Special to The Daily Reporter
There is a dark side to being a bright spot in the state’s construction market.
There are buildings to build in northwest Wisconsin, but intense competition from companies based outside of the region — from La Crosse north to Superior — is making it harder for local firms to land jobs.
“The (subcontractors) are local, but the main ones are from outside the area,” said Thomas Reiter, Eau Claire city planner. “They’re not busy anyplace else. They’re bidding low to get these jobs.”
Local construction kept local companies going five years ago, when construction was booming and there was plenty of work to go around. But when the construction market dried up, companies from outside of northwest Wisconsin spread their nets wider in search of projects.
Those companies caught work in the region, where the industry contracted, but pockets of intense activity kept the market alive.
Eau Claire’s housing market, for example, still is struggling, Reiter said, but the city’s tax base is booming with a $112 million addition to Luther Midelfort Hospital and two industrial projects, valued at $60 million, going up at the local Nestle plant.
“Those are huge construction projects for Eau Claire,” he said. “We’re setting a construction valuation record. It’s only the two big projects in the whole city, but they’re big.”
Local firms are working on the projects, Reiter said, but some of the biggest contracts have gone to firms from outside the area. The Boldt Co., Appleton, landed the Midelfort job.
But there are exceptions to the rule. Dan Market, CEO of Market & Johnson Inc., Eau Claire, said his company won work for Nestle.
“We probably have more employees working now than in the last few years,” he said. “By mid-2010, it’ll be lower.”
At that point, Market said, work on the Nestle plant expansion will be over. He said his was the only local firm interviewed for the job.
But, Market said, companies from Minnesota and eastern Wisconsin are submitting bids and landing contracts for any projects that come up.
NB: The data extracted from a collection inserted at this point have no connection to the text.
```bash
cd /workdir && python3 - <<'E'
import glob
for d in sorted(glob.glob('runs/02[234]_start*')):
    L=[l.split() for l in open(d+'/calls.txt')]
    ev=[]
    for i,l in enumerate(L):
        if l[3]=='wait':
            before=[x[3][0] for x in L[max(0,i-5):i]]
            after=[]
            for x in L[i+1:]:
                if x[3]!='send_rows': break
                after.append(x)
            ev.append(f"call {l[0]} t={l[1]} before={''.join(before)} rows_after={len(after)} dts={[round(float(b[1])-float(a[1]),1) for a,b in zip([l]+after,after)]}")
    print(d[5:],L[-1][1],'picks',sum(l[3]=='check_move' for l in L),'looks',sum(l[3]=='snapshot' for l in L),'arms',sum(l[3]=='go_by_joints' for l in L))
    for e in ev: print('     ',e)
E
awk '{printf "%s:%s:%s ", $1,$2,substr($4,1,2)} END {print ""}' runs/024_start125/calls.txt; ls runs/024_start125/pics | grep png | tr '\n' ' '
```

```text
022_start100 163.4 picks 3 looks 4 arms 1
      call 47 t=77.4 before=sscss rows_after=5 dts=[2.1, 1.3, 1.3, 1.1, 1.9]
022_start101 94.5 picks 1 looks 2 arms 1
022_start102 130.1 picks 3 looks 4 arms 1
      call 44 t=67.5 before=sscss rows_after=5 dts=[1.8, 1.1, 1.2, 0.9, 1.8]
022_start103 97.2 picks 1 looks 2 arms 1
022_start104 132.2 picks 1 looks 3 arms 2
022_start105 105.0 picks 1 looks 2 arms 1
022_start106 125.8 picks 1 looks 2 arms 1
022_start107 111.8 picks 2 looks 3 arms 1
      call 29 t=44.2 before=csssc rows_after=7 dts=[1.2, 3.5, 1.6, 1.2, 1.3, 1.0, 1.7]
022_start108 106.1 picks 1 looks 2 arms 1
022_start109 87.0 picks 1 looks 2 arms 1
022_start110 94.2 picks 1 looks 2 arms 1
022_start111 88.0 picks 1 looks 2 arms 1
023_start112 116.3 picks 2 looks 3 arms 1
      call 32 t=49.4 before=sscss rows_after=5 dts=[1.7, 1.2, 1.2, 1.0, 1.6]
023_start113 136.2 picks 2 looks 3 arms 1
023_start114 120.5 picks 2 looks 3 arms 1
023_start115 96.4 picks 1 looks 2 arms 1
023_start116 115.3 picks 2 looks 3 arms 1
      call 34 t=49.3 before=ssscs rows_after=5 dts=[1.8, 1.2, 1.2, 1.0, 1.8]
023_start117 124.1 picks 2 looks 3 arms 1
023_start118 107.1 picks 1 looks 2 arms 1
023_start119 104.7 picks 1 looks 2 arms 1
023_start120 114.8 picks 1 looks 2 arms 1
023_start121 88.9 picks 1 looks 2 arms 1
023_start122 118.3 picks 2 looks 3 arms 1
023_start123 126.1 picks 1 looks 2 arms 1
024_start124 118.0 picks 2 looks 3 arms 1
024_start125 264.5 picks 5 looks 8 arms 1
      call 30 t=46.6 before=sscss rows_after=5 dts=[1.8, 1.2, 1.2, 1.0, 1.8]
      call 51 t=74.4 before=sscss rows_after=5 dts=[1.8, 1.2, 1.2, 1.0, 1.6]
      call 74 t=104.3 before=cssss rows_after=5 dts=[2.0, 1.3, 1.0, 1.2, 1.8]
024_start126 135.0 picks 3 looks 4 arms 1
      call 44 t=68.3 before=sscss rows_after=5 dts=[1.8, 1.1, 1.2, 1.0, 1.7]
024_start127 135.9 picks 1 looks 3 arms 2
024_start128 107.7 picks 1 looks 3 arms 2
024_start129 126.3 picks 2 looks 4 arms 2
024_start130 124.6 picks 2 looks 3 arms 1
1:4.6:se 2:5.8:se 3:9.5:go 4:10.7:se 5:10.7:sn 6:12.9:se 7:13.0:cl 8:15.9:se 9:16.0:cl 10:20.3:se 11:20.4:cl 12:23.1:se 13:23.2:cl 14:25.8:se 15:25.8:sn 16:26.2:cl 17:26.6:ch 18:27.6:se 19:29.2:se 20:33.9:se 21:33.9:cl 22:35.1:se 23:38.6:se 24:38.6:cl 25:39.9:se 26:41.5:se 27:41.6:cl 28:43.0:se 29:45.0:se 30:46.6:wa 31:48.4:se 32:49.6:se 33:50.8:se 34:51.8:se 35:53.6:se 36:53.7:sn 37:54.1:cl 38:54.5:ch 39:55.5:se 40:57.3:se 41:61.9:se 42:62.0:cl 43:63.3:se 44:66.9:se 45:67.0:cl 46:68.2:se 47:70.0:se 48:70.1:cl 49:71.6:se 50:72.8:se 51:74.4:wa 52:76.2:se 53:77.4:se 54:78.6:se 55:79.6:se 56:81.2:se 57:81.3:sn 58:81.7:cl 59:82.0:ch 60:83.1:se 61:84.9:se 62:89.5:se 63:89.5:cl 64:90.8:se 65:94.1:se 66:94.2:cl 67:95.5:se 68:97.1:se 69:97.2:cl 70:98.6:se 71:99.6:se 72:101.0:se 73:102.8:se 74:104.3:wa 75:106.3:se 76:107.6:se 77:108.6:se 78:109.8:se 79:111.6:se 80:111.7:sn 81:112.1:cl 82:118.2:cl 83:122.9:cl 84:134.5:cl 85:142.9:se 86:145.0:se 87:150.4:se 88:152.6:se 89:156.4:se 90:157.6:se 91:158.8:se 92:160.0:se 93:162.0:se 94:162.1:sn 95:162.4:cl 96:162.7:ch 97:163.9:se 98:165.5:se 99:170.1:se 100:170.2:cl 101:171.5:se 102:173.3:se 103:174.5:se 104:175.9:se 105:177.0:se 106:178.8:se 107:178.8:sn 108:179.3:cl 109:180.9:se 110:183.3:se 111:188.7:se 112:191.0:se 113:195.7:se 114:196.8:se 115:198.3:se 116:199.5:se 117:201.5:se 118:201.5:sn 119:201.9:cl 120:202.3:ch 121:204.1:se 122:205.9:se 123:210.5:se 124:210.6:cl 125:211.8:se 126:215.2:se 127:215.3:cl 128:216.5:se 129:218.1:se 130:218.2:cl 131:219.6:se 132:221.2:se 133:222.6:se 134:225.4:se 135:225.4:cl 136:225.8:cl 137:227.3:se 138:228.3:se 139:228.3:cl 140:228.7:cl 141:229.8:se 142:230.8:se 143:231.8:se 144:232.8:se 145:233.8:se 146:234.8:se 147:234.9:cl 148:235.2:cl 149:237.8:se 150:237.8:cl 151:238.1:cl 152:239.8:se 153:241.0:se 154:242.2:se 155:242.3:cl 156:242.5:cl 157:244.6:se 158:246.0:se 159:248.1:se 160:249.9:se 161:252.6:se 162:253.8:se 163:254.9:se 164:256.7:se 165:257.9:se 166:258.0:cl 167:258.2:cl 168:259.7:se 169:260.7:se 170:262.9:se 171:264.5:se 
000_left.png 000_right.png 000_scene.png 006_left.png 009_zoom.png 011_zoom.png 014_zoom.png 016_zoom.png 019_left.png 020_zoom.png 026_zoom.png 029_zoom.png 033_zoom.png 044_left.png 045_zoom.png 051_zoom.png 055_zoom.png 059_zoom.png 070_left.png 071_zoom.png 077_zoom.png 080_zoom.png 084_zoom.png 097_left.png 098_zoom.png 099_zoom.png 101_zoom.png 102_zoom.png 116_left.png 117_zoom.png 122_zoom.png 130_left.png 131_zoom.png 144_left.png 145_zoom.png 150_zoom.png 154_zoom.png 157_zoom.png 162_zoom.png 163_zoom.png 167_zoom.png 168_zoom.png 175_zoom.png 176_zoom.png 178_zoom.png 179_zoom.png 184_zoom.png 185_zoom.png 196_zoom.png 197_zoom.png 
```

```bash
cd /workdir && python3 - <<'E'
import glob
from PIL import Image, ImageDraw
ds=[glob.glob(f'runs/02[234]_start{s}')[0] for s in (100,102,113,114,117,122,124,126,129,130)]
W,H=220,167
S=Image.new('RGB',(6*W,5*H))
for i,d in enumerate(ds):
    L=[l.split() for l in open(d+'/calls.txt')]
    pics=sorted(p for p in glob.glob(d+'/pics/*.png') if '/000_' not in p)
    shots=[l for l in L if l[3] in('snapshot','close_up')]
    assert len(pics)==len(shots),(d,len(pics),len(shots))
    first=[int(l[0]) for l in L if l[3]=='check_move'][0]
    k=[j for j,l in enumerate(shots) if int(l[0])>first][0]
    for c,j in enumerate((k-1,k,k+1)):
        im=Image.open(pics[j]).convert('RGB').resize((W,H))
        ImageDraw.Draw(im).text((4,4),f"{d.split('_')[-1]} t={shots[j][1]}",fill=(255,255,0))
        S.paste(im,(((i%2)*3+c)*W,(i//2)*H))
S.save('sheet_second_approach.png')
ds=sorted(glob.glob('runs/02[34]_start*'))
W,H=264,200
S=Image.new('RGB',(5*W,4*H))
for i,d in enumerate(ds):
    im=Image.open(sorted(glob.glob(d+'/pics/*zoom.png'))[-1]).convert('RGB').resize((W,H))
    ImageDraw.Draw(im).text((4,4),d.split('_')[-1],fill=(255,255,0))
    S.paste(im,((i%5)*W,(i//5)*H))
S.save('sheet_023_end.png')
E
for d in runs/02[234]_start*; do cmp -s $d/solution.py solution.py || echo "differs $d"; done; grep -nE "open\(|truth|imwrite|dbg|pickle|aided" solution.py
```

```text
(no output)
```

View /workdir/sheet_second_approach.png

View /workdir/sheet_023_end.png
“The competition on bid projects has increased three or fourfold,” he said. “It’s not surprising. In the past, you’d see three to five bidders for a major project, and today it’s a dozen or 15.”
For example, Fond du Lac-based C.D. Smith Construction Inc. has job sites in La Crosse. Shaw-Lundquist Associates Inc., St. Paul, Minn., is working on a two-year, $29.5 million job at the University of Wisconsin-Stout in Menomonie.
Dave LaPree, Shaw-Lundquist’s senior project manager, said the company saw the potential for public and private work in northwest Wisconsin and opened an office in Hudson. He said the office is not part of a short-term strategy.
“We are here to stay,” LaPree said, “barring any drastic cuts in our budget.”
LaPree is in charge of the Hudson office, he said, and the intention is for him to work on marketing, estimating and project development.
“The idea is I would have a self-sustained office here,” he said. “Things as they are, it’s pretty tough out there. We’re trying to ride out the bad times.”
The UW-Stout job was Shaw-Lundquist’s first for the state of Wisconsin in recent years, LaPree said, but it is not unusual for the company to look east of the Mississippi River for work.
“People recognize when work slows in one area, people stretch out to expand their area,” he said.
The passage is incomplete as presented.